Vous aurez compris que je n’aime pas Alexandre Dumas. J’aime ses romans, mais le type m’est antipathique. Chaque fois que je lis à son sujet, cela me donne l’impression qu’il était un égoïste notoire, enchaînant les maîtresses et exposant sa fortune par un mode de vie excessif. Ce n’était pas un Victor Hugo, qui pouvait discuter en alexandrins de son exil politique en Angleterre. La seule chose extraordinaire à laquelle je pense, est son côté aventurier qui a culminé lorsqu’il a accompagné Garibaldi dans son expédition sicilienne.

Pour le reste, j’irai avec les banalités d’usage. Il est né sous Napoléon d’un couple multiculturel composé d’un officier haïtien et d’une Française. Son père est mort lorsqu’il n’avait que trois ans. Dumas a réussit dans les conditions historiques bien particulières qui suivirent la Révolution française. C’était le début d’une certaine tolérance, qui malgré sa part de sang noir, lui a permis de s’élever dans la société et de faire fortune dans la première moitié du 19e siècle. Prolifique auteur romantique (dans le sens du courant littéraire et non dans le sens Love Actually), il a été connu d’abord par ses pièces de théâtre, ensuite par ses romans et ses romans-feuilletons.

Plusieurs diront qu’il était un imposteur, puisqu’il utilisait les services d’un nègre littéraire, sorte d’employé écrivant pour, ou avec un auteur plus connu.

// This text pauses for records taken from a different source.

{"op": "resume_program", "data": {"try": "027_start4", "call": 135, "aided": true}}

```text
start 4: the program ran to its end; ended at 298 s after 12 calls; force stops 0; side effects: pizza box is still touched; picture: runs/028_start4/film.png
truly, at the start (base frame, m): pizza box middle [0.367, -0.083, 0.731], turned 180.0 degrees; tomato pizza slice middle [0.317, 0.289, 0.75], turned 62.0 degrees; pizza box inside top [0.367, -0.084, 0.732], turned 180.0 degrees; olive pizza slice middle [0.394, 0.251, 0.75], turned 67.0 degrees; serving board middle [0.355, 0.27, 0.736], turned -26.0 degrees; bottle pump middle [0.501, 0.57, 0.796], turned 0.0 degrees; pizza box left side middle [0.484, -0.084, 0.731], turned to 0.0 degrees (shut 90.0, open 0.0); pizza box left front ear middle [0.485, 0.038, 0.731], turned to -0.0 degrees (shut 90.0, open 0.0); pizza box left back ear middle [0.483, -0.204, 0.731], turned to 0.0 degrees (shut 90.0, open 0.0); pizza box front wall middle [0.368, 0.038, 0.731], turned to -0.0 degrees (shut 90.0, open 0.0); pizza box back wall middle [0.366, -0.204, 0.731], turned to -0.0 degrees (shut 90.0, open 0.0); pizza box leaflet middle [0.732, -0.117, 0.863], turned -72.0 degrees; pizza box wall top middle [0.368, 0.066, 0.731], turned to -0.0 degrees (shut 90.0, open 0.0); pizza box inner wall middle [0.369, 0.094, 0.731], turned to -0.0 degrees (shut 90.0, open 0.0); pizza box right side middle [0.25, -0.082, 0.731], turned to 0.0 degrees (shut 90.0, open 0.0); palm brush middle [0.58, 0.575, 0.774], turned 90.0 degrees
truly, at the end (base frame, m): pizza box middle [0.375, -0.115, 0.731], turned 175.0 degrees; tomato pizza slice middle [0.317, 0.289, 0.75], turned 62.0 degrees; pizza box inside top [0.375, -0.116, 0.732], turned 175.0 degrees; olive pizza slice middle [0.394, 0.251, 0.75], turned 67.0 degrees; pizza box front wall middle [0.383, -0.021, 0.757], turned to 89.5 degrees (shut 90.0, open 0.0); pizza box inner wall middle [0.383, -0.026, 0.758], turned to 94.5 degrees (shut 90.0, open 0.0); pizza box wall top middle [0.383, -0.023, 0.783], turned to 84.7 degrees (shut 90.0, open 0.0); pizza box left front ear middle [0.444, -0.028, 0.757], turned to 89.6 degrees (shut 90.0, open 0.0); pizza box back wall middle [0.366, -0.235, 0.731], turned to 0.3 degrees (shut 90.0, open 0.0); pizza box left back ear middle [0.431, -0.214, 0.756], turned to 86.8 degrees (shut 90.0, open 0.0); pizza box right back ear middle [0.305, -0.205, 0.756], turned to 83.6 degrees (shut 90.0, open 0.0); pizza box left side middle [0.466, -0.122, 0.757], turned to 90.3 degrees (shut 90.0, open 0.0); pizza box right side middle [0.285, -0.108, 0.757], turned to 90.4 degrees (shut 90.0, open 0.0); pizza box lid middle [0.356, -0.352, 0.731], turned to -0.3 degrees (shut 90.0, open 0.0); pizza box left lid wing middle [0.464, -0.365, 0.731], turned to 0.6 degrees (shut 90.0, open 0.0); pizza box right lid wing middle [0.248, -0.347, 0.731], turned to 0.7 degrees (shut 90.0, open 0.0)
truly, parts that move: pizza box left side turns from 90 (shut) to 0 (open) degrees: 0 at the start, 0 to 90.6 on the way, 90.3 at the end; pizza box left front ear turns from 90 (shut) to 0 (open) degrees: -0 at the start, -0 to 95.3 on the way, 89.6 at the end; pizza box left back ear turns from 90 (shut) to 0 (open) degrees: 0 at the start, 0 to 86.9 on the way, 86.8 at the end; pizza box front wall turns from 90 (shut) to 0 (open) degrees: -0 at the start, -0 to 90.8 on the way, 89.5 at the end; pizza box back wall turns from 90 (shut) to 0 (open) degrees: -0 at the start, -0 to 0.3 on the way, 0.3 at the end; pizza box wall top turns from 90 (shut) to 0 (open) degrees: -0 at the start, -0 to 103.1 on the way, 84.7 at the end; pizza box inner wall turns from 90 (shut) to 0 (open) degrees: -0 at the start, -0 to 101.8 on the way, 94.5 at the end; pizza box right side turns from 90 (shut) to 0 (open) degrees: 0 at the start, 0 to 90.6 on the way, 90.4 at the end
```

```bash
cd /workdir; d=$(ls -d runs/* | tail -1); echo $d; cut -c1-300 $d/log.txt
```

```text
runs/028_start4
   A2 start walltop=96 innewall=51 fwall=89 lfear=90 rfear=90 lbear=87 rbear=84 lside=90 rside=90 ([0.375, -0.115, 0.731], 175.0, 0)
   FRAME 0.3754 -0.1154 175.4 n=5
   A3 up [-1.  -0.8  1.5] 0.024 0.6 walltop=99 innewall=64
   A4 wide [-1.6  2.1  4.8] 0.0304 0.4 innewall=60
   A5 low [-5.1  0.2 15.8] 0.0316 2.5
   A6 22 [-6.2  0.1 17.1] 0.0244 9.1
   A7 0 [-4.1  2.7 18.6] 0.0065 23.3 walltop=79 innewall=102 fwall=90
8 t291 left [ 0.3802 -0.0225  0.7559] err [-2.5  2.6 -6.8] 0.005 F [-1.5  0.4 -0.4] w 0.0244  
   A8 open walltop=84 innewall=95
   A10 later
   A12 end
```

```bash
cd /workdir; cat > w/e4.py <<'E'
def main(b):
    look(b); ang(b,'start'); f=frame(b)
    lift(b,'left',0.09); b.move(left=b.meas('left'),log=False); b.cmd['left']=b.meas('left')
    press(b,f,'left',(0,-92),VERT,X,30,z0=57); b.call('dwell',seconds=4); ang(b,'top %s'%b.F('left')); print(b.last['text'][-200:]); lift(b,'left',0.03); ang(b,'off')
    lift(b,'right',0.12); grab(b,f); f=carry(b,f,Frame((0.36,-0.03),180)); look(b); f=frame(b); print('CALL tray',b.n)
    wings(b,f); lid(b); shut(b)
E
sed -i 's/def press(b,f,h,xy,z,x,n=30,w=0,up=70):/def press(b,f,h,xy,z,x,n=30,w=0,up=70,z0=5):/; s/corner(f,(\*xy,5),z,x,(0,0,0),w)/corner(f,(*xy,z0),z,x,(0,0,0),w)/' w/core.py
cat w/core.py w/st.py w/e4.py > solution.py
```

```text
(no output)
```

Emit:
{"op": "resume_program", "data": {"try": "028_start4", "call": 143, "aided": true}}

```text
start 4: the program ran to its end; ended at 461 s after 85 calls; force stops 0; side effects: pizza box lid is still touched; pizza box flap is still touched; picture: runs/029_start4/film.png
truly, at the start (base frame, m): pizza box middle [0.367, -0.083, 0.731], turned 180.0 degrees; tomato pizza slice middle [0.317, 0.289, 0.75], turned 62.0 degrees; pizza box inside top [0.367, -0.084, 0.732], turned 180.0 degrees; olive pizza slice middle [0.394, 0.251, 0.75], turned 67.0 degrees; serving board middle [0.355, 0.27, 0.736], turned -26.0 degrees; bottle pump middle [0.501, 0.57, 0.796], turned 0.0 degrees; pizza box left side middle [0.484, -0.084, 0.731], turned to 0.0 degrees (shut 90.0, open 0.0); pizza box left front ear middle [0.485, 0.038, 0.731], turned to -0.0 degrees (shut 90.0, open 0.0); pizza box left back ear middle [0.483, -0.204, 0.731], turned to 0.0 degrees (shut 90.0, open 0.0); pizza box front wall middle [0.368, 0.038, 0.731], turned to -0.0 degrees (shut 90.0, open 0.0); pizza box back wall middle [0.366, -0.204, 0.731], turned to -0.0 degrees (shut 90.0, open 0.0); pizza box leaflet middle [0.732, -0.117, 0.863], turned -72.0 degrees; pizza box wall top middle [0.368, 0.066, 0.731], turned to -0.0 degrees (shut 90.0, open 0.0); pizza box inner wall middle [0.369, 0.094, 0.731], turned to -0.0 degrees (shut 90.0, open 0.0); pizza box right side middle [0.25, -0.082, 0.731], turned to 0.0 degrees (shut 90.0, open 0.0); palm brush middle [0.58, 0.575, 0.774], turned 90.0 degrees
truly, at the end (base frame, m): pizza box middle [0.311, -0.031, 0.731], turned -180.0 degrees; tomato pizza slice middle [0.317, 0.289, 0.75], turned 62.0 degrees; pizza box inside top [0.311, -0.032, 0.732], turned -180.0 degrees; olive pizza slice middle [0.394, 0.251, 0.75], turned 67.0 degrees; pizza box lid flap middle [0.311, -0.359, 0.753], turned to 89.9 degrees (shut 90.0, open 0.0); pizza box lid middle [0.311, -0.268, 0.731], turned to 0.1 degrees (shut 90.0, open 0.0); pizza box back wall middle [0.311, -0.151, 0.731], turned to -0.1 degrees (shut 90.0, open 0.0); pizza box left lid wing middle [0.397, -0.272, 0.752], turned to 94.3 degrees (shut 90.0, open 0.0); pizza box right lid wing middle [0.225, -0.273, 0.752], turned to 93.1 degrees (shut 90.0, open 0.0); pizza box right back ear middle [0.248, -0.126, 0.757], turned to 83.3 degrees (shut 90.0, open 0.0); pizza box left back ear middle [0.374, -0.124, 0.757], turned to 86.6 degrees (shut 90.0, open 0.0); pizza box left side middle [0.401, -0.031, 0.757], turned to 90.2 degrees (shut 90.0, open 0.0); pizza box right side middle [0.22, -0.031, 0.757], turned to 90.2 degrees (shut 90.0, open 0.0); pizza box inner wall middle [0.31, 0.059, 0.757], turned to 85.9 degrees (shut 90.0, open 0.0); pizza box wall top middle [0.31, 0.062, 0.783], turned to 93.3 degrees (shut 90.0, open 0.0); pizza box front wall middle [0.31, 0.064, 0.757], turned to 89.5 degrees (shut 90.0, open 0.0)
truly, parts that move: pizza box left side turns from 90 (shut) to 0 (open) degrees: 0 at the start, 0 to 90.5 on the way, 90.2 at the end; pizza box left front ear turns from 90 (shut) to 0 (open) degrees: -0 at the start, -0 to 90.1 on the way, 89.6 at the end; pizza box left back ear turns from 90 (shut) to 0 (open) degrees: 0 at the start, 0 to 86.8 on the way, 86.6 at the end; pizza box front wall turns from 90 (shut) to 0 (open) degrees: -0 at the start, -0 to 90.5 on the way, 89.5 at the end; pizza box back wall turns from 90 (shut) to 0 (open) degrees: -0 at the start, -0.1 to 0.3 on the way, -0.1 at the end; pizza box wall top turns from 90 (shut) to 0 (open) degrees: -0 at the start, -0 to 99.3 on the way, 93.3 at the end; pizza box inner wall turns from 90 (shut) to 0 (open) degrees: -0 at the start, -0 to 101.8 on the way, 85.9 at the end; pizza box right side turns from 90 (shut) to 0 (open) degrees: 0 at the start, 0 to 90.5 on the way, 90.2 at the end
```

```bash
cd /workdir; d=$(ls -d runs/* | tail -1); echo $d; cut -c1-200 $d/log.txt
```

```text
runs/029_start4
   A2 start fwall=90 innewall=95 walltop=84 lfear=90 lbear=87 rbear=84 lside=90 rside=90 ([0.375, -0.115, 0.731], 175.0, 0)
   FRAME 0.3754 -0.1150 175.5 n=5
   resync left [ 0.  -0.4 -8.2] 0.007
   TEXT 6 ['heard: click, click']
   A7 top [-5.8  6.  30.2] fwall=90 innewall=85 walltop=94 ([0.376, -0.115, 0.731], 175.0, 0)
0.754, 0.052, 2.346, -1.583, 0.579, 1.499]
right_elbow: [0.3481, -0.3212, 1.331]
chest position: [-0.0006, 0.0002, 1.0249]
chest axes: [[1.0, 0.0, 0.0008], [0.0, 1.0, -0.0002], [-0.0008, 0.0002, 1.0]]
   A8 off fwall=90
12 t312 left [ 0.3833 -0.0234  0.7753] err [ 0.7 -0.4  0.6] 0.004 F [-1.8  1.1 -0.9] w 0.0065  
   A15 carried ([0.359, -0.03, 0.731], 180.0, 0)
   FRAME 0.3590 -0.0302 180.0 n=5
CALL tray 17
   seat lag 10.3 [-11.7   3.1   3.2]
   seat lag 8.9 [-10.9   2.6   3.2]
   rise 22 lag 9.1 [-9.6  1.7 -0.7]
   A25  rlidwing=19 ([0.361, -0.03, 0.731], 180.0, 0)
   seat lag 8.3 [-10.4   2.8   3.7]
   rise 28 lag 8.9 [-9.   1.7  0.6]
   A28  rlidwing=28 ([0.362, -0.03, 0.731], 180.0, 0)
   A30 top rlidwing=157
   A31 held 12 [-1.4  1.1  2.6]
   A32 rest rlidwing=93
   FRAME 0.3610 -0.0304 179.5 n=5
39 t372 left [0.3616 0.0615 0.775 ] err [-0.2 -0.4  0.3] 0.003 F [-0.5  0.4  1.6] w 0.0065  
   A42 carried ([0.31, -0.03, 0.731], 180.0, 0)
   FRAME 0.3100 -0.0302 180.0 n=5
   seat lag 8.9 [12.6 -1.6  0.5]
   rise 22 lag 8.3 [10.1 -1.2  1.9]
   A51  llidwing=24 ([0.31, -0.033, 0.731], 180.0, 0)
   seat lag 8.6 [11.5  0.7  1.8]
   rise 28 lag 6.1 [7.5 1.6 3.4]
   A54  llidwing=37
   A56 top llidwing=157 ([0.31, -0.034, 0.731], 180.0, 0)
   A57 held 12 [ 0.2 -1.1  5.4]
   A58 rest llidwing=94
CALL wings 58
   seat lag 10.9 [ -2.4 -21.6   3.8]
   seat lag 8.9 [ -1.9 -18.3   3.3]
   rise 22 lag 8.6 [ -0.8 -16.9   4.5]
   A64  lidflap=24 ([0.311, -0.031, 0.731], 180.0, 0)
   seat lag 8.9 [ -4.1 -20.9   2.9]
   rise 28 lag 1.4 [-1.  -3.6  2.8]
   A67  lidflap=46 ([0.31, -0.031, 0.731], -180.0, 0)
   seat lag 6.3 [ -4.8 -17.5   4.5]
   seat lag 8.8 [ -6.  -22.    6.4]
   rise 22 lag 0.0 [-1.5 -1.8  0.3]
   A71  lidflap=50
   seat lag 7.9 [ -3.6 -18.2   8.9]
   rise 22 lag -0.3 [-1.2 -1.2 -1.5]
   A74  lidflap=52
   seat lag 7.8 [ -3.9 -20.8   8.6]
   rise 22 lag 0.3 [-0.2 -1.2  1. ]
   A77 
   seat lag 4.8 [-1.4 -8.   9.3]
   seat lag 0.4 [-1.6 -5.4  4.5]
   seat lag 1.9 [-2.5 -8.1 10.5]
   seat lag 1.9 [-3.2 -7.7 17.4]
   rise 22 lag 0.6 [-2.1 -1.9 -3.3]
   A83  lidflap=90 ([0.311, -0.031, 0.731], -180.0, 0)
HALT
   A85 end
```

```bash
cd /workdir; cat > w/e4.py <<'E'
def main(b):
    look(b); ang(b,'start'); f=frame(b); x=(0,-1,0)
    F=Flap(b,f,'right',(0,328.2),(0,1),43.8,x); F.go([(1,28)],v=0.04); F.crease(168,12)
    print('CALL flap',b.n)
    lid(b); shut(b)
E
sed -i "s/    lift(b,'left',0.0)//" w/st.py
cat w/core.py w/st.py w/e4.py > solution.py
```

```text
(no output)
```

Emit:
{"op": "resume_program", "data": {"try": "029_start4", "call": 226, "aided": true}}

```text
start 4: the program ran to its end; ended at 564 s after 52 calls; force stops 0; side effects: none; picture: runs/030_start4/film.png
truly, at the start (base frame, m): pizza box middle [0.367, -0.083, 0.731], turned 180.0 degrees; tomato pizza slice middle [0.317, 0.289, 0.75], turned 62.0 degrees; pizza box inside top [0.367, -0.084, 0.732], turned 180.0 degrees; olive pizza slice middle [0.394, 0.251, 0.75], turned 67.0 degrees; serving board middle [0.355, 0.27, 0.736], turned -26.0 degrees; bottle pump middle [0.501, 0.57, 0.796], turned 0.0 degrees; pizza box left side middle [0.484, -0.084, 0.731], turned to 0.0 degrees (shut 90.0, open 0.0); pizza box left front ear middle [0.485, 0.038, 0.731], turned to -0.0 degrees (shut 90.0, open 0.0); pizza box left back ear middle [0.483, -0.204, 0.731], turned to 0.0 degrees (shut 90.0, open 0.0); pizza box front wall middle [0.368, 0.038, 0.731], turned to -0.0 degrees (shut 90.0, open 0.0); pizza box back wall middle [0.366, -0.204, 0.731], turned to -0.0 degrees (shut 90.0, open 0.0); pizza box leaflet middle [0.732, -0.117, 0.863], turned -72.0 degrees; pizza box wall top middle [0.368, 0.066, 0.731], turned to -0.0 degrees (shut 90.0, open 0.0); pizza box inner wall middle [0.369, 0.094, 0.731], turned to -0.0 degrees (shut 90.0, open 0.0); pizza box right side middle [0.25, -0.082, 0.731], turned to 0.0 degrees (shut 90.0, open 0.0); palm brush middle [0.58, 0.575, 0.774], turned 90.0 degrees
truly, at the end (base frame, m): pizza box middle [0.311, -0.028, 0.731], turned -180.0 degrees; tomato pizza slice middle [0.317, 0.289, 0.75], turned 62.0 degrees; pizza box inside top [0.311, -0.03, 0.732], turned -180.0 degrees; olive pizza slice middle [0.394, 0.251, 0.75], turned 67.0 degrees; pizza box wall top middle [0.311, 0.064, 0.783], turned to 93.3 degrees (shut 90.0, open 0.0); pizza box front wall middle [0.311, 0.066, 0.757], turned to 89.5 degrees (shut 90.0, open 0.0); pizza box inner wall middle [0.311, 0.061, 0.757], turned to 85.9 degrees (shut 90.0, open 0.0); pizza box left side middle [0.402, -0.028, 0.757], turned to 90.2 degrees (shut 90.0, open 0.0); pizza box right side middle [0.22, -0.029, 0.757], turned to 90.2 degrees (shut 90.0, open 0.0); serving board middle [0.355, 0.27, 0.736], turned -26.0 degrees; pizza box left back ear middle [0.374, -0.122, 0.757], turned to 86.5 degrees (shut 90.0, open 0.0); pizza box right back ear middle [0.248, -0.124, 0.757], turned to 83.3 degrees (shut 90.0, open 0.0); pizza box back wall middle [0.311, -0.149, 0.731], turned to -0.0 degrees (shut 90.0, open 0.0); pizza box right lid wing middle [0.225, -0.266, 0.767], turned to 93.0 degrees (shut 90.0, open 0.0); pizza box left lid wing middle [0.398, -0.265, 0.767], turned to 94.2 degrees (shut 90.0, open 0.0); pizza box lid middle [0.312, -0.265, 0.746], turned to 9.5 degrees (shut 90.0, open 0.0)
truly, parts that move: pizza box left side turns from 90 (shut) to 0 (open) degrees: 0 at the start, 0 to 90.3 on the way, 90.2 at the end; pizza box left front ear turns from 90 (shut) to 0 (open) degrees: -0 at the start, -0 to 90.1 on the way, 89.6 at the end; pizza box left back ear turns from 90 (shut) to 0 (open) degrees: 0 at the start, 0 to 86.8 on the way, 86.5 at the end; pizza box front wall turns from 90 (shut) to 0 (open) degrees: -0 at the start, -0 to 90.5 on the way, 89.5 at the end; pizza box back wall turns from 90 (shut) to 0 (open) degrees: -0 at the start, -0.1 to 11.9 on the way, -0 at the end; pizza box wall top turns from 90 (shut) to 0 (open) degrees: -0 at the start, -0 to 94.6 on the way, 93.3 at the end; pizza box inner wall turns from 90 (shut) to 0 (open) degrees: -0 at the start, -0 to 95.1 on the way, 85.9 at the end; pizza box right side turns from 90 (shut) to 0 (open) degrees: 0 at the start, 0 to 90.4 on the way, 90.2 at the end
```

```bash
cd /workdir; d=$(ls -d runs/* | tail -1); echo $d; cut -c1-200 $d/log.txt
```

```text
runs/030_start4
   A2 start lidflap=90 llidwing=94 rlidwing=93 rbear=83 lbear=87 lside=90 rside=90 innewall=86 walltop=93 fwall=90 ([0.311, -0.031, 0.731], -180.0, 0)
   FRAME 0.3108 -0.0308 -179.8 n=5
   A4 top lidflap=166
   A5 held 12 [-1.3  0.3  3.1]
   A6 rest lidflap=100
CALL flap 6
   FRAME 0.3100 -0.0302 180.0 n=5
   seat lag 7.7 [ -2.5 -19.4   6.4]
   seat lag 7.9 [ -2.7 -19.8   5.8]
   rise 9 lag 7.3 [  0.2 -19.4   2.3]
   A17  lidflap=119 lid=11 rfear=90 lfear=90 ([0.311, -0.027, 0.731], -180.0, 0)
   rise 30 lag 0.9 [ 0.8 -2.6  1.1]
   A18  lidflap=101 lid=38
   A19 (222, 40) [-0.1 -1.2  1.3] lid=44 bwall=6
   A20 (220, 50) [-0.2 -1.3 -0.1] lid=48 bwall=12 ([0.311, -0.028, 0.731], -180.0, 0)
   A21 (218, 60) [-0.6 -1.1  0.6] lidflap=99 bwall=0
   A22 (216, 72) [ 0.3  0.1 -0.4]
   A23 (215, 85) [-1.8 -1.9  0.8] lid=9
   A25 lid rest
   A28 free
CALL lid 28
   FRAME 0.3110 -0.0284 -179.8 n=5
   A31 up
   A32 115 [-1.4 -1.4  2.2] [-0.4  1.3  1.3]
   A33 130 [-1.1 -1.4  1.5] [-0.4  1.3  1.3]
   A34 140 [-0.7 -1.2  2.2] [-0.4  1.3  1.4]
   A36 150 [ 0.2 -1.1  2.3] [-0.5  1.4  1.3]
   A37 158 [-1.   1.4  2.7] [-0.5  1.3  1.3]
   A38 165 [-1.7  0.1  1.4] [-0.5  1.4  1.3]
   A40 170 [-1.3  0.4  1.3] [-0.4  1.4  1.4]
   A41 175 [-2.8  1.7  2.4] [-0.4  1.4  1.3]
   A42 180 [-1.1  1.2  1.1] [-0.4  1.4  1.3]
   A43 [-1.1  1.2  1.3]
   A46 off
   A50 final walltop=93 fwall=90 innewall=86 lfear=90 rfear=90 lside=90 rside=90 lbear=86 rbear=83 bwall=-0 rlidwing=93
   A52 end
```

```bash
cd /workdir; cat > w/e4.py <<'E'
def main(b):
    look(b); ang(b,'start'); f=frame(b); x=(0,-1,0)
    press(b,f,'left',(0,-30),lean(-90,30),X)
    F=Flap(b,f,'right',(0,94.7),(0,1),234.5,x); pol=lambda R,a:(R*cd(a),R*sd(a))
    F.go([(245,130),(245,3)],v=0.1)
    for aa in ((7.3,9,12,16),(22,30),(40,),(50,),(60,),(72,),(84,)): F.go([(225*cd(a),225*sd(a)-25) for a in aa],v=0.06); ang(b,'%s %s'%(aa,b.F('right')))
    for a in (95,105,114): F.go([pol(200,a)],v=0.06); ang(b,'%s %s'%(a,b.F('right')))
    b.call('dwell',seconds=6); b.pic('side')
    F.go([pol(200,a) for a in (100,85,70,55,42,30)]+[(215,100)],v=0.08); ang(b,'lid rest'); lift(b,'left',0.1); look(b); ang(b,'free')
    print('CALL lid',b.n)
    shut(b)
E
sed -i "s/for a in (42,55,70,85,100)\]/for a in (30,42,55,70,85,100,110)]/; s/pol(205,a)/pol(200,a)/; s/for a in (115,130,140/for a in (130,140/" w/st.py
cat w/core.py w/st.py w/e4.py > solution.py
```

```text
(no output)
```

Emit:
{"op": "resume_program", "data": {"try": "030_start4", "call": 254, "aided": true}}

Aujourd’hui la tendance est de reconnaître ces écrivains fantômes (expression politiquement correcte et traduction libre de ghost writers). Je vais une fois de plus revenir à l’univers de Dune et de l’auteur Frank Herbert, mort avant d’avoir bouclé la boucle de sa saga. Son fils Brian reprendra le flambeau et fera appel à Kevin J. Anderson, auteur de novélisations et de fan fiction, pour co-signer une panoplie d’histoires précurseures, parallèles, ainsi que l’agonisante conclusion à La Maison des Mères (Chapterhouse : Dune).

Je doute que Dumas, jaloux de son succès, eussent mentionné un Anderson. De toute façon et je n’ai pas le choix de l’admettre, s’il devait son génie à son employé, nous connaîtrions mieux aujourd’hui Auguste Maquet. La carrière extra-dumasienne de ce fantôme n’est définitivement pas une preuve de son talent. Admettons tout de suite qu’il a aidé à mettre au propre les idées de Dumas, qu’il les a peut-être bonifiées, mais là s’arrête l’étendue de sa contribution. Enfin, n’oublions pas que c’était le 19e siècle et que bon nombre de normes ont changé depuis. Qu’elles soient professionnelles, politiques ou sociales, beaucoup nous apparaissent aujourd’hui inconcevables, ou banales.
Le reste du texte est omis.